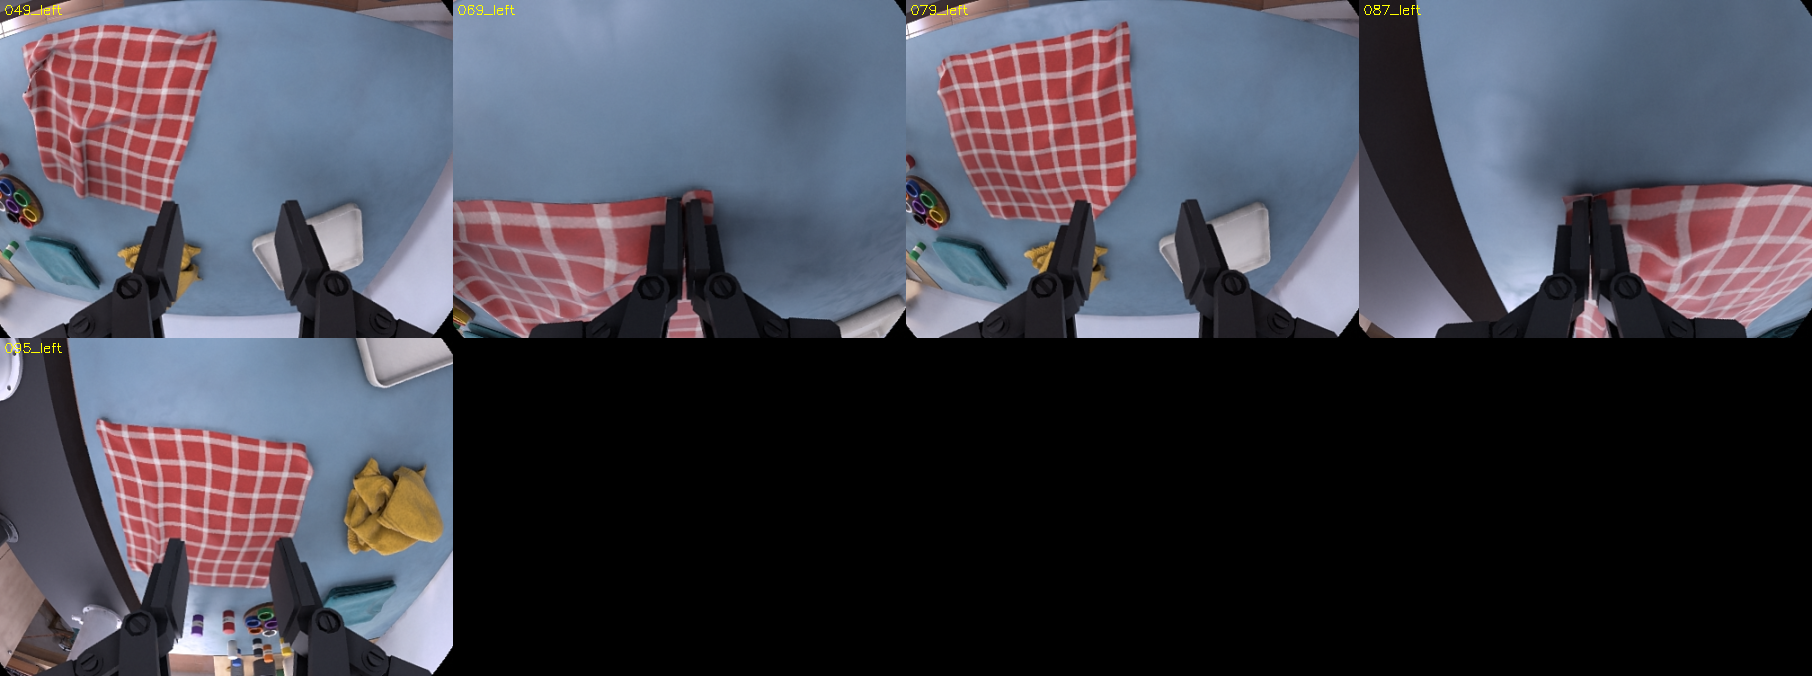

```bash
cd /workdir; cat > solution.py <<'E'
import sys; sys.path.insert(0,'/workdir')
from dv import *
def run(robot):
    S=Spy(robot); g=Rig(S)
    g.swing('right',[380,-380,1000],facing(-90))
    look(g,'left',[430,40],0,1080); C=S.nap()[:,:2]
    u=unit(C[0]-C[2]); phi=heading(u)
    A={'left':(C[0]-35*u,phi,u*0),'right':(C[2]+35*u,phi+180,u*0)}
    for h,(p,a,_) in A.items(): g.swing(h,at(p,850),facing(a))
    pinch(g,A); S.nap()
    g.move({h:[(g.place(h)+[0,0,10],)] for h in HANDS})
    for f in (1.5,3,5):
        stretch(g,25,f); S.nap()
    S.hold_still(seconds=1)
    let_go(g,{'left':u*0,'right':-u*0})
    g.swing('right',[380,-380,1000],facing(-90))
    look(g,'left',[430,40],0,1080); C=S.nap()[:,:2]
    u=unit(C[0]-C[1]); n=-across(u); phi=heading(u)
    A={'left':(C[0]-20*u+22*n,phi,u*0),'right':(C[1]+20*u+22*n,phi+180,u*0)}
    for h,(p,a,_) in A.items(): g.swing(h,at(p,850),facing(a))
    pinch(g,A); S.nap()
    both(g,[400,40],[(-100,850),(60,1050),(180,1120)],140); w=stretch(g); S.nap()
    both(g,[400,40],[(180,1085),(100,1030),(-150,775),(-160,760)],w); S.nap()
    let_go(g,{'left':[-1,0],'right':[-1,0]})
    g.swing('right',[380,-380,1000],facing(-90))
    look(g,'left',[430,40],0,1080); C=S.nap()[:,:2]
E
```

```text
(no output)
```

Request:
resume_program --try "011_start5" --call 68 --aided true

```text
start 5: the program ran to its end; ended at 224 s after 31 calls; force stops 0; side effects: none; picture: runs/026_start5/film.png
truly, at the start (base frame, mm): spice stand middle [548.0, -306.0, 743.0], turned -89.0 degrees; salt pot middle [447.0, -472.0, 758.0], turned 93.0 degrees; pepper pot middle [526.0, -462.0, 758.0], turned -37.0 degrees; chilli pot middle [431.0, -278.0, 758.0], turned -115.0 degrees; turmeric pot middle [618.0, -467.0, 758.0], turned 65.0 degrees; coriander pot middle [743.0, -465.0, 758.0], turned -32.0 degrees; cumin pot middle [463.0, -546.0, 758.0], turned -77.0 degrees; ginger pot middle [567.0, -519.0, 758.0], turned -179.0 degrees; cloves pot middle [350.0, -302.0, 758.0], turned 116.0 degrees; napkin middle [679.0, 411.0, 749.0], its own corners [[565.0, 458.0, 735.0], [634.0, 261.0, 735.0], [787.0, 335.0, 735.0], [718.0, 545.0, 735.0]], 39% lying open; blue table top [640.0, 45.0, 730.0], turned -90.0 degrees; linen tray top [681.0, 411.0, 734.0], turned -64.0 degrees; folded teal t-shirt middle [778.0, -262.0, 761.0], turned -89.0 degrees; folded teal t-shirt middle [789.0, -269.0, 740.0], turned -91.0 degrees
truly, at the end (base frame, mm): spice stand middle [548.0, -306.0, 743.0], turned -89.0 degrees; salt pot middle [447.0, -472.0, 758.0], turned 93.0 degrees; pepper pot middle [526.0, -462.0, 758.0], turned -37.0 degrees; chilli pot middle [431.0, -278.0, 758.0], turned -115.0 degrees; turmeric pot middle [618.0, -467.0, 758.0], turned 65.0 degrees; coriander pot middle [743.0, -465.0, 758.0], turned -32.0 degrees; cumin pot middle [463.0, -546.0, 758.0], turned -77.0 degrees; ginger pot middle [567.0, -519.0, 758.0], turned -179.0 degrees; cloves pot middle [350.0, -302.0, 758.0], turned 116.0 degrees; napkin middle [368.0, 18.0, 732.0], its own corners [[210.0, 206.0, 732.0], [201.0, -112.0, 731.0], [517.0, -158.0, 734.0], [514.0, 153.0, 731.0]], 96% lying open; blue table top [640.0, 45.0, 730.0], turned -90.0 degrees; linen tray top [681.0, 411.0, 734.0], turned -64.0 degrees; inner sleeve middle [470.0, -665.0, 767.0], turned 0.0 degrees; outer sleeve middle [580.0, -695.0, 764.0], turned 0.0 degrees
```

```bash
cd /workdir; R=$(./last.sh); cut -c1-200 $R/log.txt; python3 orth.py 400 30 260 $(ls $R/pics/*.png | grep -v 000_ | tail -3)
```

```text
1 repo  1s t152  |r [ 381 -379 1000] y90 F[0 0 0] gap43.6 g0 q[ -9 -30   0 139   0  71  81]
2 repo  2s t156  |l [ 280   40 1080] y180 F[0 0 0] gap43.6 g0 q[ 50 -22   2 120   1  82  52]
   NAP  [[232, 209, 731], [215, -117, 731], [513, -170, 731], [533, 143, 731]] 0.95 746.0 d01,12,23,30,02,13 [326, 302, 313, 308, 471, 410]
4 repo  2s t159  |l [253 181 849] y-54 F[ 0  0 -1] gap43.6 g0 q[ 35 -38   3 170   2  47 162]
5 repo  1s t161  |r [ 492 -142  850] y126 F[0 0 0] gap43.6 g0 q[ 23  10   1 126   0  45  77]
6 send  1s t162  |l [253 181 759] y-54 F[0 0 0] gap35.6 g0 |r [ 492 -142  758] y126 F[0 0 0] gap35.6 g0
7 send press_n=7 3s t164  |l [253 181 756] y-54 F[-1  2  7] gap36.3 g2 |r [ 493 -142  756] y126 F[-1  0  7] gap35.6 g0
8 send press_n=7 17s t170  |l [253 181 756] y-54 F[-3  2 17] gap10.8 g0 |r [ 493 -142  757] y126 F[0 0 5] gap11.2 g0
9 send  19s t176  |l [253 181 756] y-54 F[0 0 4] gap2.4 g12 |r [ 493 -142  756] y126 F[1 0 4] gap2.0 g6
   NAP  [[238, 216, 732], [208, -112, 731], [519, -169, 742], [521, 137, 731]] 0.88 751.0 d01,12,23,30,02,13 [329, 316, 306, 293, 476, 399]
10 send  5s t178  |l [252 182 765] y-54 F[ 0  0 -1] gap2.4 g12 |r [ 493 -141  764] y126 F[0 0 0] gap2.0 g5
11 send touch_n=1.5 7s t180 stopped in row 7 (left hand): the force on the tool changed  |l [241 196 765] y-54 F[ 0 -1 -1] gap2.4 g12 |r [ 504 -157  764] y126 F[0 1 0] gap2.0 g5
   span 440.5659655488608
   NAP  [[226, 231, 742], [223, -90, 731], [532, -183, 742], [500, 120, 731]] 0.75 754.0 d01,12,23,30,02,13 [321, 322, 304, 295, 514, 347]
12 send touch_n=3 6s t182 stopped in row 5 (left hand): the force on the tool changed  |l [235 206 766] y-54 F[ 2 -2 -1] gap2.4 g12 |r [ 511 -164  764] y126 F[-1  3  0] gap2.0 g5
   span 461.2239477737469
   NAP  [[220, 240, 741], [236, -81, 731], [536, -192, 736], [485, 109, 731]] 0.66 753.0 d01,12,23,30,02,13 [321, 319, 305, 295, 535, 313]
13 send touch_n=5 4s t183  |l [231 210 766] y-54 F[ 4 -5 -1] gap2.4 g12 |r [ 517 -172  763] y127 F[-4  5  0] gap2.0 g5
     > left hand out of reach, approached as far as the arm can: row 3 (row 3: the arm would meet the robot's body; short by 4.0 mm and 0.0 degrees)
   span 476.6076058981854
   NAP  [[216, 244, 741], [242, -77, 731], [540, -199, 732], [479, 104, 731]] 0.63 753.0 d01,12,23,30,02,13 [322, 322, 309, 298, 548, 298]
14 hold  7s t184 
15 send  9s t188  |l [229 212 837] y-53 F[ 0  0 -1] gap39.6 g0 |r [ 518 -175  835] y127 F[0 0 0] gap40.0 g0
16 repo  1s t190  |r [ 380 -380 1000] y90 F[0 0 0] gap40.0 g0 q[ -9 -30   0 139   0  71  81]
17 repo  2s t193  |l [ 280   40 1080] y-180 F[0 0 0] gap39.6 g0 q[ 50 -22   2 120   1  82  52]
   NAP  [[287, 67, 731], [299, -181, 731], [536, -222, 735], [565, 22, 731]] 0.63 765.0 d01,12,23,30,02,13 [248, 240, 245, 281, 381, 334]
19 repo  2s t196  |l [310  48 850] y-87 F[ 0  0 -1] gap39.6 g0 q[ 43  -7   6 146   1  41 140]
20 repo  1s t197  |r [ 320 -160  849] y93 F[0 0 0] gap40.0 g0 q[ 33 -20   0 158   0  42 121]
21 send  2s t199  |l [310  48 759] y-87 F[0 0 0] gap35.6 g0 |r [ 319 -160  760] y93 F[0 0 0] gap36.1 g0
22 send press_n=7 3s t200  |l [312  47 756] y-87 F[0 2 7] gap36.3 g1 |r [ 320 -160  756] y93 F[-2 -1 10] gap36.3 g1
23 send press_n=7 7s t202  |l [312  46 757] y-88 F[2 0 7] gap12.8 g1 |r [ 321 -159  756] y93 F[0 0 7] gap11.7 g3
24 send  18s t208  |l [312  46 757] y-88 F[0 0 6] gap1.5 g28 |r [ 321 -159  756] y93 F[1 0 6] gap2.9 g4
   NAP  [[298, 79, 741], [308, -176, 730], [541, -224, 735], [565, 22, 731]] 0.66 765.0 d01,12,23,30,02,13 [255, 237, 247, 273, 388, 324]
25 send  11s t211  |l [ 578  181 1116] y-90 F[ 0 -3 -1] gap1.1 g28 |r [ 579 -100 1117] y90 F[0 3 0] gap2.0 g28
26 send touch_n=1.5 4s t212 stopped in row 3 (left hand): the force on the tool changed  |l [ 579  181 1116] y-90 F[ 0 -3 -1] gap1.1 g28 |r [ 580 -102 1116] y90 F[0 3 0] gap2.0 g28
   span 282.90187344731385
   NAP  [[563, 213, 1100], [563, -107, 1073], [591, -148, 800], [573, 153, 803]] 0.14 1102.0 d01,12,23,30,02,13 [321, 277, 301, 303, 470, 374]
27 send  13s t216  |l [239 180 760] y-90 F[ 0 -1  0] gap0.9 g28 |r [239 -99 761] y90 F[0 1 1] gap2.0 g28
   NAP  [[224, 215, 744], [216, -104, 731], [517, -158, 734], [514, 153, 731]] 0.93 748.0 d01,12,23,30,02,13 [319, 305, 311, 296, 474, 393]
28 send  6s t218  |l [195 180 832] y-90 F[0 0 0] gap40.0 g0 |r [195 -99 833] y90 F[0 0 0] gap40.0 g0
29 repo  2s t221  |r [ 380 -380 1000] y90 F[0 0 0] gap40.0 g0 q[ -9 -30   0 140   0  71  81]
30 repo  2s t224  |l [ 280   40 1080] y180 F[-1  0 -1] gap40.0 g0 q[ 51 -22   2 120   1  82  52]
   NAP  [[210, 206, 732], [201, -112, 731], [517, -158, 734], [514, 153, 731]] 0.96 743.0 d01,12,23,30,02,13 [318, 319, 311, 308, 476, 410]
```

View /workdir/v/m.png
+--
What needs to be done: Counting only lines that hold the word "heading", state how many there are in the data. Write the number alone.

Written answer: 2